Yousef Abu Hamad ist der Dorfoberste und nicht nur der Vater der Fußball-Erfolge, er ist auch der Großvater des Fußballwunders. Die Fußballmannschaft von Taraji ist, wenn man so will, vor allem sein Werk. 13 Mitglieder der großen Abu Hamad-Familie kicken beim Meister, sechs Söhne und sieben Enkel von Yousef Abu Hamad.

Der familiäre Zusammenhalt ist ein Erfolgsgeheimnis, glaubt Abdil Fatar Arar, der Profitrainer von Taraji Wadi Al-Nes. "Sie spielen auch für die Familie, jeder kann sich auf jeden verlassen."

Unruhezone

Vor jedem Spiel holen sich die Kicker vom Dorfobersten den Segen und eine Umarmung, der Imam von Wadi Al-Nes, der die Mannschaft auch zum titelentscheidenden Match ins ferne Ramallah begleitete, tut alles, was in seiner Macht steht. "Ich habe gebetet, dass das Team gewinnt", sagte der Imam.

Dass in der Westbank Premier League überhaupt ein Fußballmeister gekürt werden kann, ist keine Selbstverständlichkeit. Seit dem offiziellen Anpfiff der palästinensischen Liga im Jahr 1977 rückte der Fußball aufgrund der brisanten politischen Lage häufig ins Abseits. In den ersten 30 Jahren des Bestehens konnten lediglich sieben komplette Meisterschaften durchgeführt werden, zumindest seit 2008 wird nun ohne Pause gekickt.

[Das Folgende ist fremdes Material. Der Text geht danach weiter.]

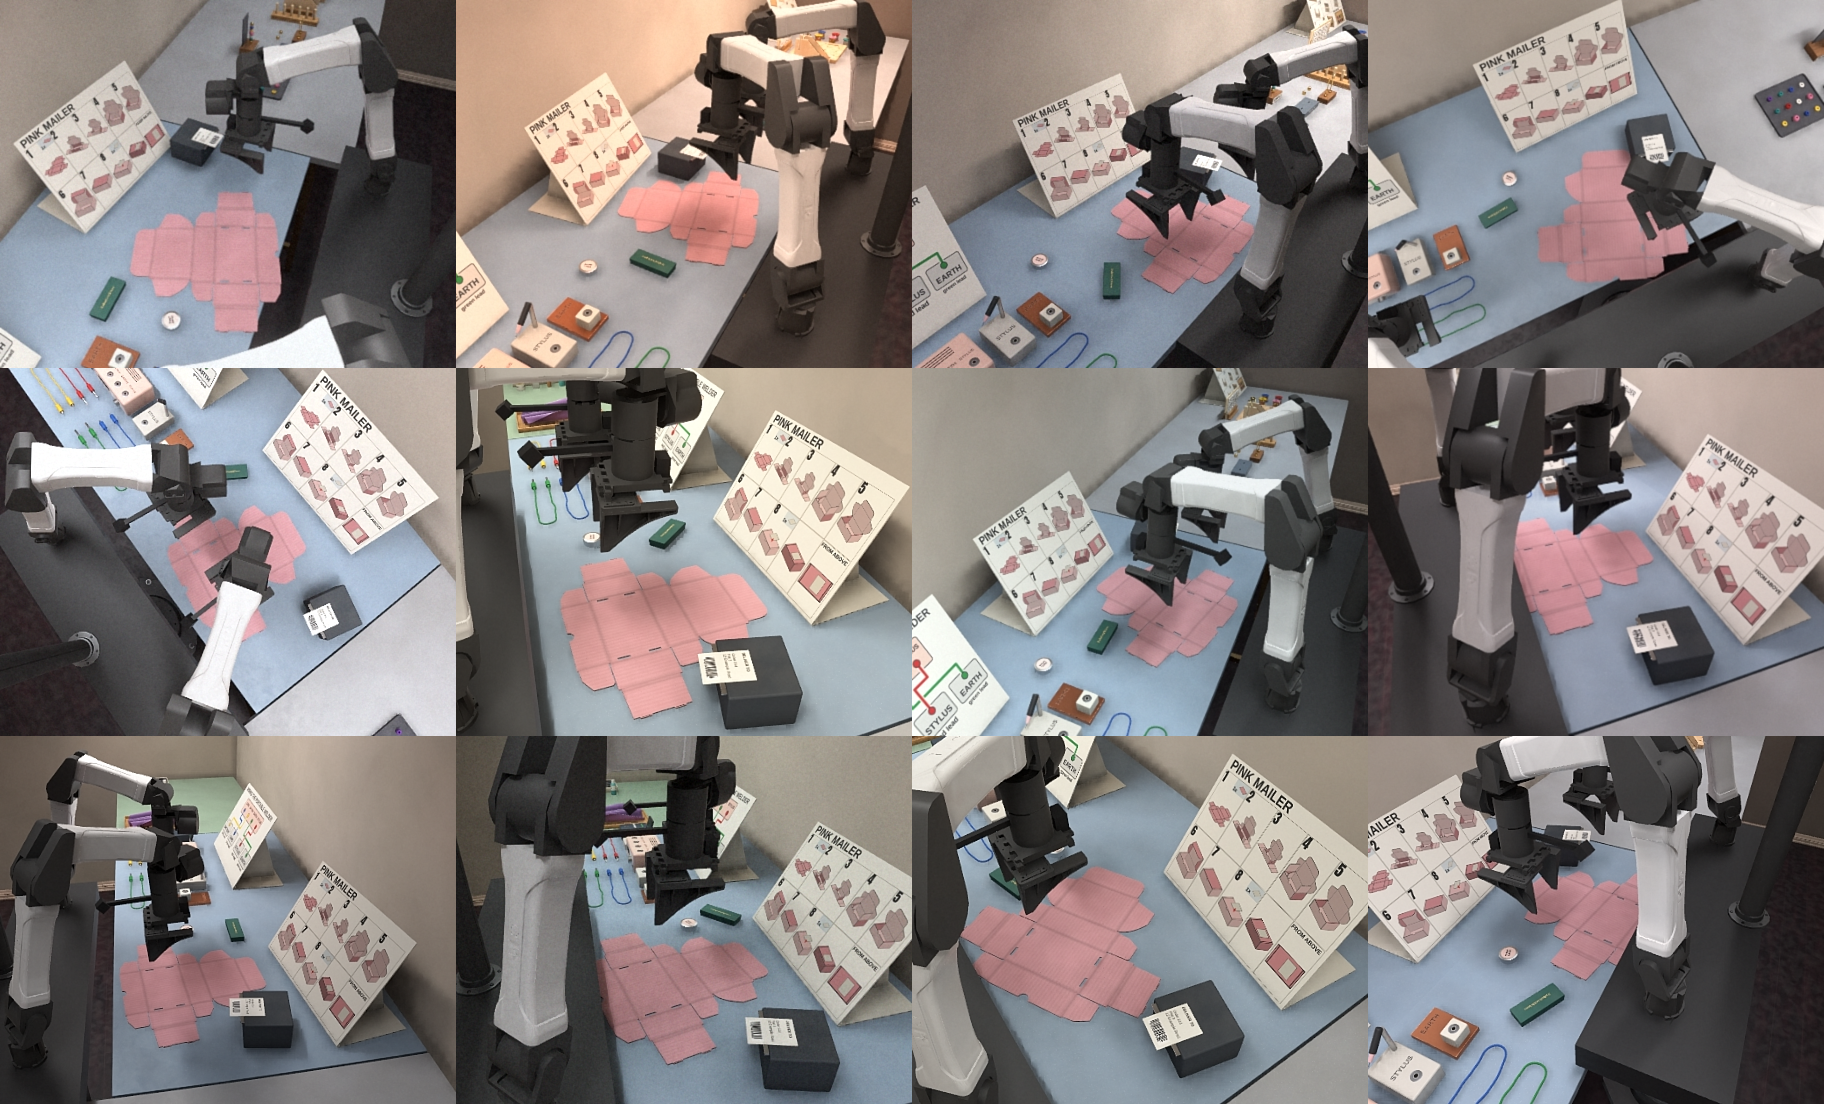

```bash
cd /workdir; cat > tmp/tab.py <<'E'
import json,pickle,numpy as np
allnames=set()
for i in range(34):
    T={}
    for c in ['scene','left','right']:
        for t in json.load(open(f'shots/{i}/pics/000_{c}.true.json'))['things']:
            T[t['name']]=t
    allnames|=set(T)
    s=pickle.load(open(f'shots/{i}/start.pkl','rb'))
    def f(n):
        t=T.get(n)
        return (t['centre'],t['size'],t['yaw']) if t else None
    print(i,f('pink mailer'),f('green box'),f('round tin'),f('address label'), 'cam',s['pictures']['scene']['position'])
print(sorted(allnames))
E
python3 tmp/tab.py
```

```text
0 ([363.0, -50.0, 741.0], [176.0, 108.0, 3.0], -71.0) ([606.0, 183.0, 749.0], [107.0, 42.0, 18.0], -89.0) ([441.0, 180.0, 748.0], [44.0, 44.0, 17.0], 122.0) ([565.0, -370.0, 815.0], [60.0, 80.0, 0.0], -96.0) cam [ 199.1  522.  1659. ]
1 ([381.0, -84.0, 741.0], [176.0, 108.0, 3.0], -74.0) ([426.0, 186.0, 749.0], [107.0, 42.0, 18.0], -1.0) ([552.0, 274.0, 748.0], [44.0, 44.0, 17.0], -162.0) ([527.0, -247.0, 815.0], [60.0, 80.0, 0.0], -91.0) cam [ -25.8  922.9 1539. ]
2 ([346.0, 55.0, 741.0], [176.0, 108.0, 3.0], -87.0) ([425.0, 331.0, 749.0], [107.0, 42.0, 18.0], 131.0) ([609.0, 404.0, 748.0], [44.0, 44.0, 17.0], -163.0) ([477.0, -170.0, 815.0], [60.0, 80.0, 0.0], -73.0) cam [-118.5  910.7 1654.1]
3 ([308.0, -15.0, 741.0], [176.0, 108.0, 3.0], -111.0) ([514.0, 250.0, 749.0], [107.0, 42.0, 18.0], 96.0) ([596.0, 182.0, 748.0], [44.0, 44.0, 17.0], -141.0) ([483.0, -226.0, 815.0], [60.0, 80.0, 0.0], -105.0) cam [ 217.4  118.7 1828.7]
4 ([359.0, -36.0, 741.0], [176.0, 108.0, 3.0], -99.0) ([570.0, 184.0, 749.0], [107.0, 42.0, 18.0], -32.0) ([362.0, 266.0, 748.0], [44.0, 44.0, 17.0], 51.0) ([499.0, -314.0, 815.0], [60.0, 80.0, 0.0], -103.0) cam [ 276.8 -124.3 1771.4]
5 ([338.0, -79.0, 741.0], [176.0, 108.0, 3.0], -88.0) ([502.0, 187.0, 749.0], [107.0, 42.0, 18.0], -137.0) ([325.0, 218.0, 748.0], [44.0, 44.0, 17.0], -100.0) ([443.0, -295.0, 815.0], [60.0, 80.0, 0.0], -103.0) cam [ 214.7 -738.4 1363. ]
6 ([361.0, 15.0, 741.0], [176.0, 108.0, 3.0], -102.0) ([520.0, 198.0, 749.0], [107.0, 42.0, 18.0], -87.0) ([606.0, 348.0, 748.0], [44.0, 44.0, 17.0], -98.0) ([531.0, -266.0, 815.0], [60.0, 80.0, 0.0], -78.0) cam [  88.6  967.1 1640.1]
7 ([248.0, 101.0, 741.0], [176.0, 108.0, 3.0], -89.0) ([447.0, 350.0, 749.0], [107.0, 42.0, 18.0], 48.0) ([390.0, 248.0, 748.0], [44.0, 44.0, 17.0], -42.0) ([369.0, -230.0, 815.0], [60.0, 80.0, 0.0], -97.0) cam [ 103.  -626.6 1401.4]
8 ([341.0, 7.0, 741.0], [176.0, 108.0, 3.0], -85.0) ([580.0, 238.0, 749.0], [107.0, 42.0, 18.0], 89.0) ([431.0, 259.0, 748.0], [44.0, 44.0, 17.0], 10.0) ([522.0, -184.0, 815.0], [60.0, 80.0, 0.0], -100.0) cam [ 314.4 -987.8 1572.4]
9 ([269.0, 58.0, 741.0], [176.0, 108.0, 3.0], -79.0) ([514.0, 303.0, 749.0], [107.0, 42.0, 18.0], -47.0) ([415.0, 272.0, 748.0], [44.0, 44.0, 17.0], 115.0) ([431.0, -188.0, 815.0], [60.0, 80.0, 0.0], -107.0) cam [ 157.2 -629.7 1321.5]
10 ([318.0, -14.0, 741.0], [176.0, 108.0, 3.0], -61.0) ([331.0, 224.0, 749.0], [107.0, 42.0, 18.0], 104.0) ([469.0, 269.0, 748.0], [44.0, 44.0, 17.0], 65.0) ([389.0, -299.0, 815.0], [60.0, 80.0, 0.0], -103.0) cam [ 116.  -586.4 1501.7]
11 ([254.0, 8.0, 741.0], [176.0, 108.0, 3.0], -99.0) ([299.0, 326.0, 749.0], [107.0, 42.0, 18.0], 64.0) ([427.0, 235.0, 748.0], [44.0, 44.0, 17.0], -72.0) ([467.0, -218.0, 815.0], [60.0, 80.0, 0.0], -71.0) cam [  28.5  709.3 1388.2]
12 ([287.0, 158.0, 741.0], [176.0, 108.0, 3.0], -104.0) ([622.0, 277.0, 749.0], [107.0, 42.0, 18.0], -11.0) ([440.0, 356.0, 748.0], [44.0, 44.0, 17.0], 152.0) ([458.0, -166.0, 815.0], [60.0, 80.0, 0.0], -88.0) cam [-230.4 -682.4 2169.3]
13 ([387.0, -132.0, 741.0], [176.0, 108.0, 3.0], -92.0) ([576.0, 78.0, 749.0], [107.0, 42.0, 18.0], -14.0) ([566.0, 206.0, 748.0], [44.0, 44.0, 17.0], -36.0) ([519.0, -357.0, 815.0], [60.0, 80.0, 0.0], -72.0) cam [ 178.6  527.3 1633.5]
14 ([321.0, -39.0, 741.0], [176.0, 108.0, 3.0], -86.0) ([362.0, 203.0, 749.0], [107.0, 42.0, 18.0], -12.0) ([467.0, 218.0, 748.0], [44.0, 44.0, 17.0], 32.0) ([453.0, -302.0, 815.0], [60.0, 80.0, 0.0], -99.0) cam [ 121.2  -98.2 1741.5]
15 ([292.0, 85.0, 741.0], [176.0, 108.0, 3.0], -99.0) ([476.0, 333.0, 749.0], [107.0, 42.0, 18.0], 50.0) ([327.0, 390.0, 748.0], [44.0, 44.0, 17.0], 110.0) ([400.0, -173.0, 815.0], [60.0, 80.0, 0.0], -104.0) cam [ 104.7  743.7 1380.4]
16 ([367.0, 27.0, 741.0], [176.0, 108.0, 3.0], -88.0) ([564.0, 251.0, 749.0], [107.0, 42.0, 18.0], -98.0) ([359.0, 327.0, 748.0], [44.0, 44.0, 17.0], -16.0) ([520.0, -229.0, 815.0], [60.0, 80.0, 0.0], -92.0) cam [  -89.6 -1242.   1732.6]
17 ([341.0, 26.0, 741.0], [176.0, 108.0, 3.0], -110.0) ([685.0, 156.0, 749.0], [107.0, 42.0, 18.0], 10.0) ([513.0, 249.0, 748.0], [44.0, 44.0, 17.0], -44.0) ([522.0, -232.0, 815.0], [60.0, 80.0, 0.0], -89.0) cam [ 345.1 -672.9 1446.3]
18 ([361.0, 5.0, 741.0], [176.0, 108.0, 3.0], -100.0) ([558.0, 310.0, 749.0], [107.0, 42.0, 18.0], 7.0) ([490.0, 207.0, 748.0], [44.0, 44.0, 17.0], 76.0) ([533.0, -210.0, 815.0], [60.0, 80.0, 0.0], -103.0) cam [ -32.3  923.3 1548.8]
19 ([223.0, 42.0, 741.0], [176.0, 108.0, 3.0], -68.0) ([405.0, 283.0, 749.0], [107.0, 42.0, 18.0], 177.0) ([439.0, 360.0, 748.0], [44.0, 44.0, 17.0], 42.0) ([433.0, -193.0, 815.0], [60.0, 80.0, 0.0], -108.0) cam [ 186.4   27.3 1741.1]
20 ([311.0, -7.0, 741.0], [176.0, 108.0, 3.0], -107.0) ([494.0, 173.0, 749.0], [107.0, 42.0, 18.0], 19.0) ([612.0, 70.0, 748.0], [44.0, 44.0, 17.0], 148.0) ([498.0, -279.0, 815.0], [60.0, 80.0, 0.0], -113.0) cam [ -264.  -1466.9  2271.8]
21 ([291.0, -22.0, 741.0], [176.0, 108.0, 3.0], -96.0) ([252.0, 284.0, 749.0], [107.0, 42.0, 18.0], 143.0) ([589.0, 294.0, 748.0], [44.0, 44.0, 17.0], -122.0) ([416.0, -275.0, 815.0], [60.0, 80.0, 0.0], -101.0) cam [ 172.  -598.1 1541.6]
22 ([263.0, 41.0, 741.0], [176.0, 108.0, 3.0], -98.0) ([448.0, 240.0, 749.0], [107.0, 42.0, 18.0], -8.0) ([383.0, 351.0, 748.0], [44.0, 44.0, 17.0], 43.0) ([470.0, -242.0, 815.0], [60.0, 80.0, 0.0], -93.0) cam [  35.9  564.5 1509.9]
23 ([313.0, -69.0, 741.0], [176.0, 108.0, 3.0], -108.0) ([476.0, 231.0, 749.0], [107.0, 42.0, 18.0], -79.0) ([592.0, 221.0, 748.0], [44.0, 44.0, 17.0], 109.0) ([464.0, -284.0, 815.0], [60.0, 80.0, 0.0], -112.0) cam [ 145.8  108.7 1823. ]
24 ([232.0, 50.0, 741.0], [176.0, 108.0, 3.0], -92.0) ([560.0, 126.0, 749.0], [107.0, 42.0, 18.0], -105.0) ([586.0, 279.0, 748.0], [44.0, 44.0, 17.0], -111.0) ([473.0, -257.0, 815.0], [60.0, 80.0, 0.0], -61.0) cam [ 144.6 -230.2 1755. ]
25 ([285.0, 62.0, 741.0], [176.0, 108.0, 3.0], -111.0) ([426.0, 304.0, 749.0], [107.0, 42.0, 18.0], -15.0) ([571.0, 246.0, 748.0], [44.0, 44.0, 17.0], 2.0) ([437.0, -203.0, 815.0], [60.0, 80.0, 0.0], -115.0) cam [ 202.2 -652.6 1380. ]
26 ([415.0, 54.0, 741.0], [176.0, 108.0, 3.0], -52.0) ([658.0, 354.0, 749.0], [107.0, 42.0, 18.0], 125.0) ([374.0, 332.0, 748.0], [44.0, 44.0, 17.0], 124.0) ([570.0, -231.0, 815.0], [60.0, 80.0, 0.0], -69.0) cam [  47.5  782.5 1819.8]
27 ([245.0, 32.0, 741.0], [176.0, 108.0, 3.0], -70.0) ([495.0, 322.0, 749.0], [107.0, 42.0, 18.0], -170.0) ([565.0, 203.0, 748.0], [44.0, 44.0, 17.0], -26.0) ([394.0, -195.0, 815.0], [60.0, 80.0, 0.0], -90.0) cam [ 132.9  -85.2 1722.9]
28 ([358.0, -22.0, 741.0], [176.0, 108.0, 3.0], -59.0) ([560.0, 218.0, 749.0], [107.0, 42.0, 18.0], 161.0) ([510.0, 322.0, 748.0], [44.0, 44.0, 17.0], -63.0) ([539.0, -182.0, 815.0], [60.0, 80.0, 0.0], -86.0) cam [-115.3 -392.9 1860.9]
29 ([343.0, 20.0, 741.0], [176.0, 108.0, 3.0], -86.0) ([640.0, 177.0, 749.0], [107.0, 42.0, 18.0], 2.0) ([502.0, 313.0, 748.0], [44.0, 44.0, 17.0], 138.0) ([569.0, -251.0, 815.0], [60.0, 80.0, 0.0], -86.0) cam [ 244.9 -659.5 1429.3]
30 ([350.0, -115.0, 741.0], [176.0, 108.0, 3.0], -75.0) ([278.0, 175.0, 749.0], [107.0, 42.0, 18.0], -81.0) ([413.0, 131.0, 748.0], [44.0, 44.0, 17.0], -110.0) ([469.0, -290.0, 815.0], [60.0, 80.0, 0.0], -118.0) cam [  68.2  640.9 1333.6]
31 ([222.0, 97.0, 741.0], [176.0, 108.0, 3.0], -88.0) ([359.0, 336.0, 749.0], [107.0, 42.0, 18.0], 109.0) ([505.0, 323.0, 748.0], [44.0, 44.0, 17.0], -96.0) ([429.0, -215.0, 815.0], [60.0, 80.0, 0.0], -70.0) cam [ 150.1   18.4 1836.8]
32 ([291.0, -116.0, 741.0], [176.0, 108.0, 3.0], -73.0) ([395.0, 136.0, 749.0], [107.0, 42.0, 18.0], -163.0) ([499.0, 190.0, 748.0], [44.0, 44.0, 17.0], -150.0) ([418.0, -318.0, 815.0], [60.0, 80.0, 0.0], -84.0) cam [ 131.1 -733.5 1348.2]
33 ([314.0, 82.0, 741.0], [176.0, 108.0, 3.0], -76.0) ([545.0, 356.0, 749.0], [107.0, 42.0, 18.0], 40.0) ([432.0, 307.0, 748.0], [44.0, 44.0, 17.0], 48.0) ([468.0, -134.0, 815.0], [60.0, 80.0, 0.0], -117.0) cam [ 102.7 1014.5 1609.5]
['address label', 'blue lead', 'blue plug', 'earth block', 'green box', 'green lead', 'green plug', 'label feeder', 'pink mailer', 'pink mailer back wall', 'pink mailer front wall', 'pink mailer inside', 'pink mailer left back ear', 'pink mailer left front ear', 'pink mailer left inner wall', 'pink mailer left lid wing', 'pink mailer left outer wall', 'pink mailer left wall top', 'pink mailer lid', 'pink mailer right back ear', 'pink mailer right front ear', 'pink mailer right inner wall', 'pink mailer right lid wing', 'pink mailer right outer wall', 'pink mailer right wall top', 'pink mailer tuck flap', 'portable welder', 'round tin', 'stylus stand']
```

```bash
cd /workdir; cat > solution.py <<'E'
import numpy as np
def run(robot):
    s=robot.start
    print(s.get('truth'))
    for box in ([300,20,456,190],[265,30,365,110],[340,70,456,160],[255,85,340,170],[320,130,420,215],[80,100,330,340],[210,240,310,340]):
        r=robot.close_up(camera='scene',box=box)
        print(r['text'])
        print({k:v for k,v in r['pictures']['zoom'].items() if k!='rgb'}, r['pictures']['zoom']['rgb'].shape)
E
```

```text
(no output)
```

Auf die Spieler von Taraji Wadi Al-Nes wartet nun die große, weite Fußballwelt. Als Meister dürfen sie die Farben von Palästina international vertreten. Die Familie Abu Hamad wird dann in der asiatischen Champions League am Ball sein. Und auch Gerhard Rudolf ist möglicherweise wieder mittendrin.